Mohawk Valley, New York

Abe had not realised how much he was going to enjoy sleeping with – actually, just sleeping with – Kate. They had never really done much of that in the past other than occasional post-coital pauses for breath. This morning had been the third dawn in a row he had awakened with his wife in his arms and… it was so damned nice .

To tell the truth he was still in a little bit of a daze; a lot of stuff had not sunken in yet. He and Kate had been married within the Mohawk Nation three years ago but that had simply been promises in Kanien'keháka that Abe had barely understood at the time; words exchanged among his second family in a small gathering of elders and Kate’s female relations. Her mother had died when she was young so her aunts had always been her ‘mothers’; and Tsiokwaris had married or lived as man and wife with the senior aunt Skawennahawi – which translated roughly as ‘she who carries the message’ – an arrangement which Abe had never really got his head around but that did not matter, it had worked well for Kate and that was the important thing.

In any event ‘the aunts’ had organised a proper tribal wedding shindig and people had begun to fill the settlement that morning as the preparations went ahead.

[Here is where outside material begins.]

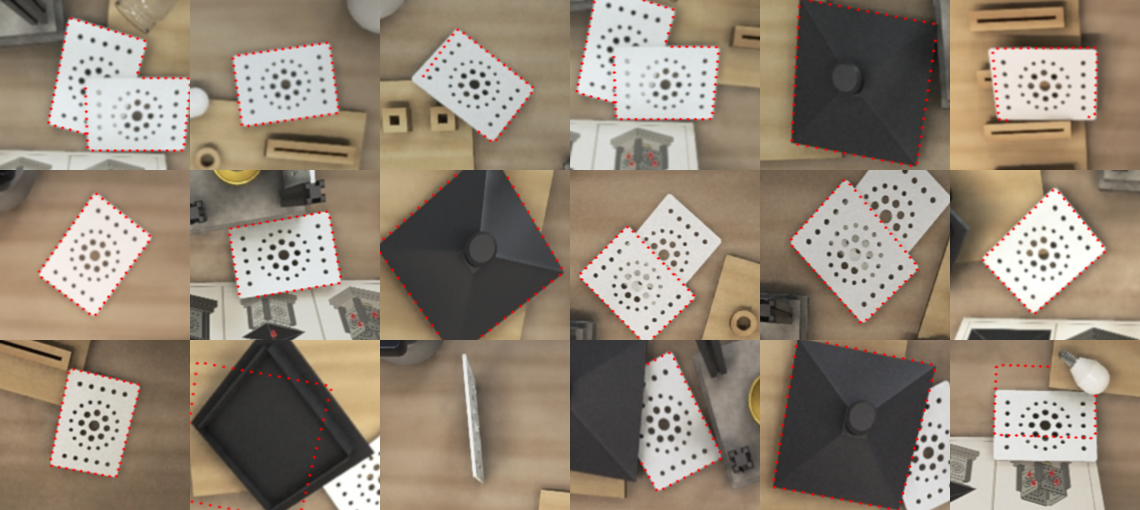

Last night he and Kate had gone up the valley side, found a mossy spot and laid down to stare up at the slow-moving theatre of the starry night. Out here so far from the urban sprawl of Albany, the nearest big city, the air was crystal clear and the great sweep of the Milky Way fell across the heavens like a broad band of distant diamonds.

This morning there were several aircraft flying up and down the Mohawk River, one flew directly over the settlement and headed north.

Kate nudged him gently in the ribs.

The ‘celebrations’ were about to commence.

No time had been set; the party would simply begin when a consensus was reached among the ‘aunts’ that the moment was propitious.

“Those are military planes,” Abe murmured. He was standing just inside the tree line looking down into the valley trying to quell the uneasiness in his soul. Most of the aerial activity seemed to be some miles south, down river. If Kate and he had still been on Leppe Island those machines would be buzzing over their heads all the time!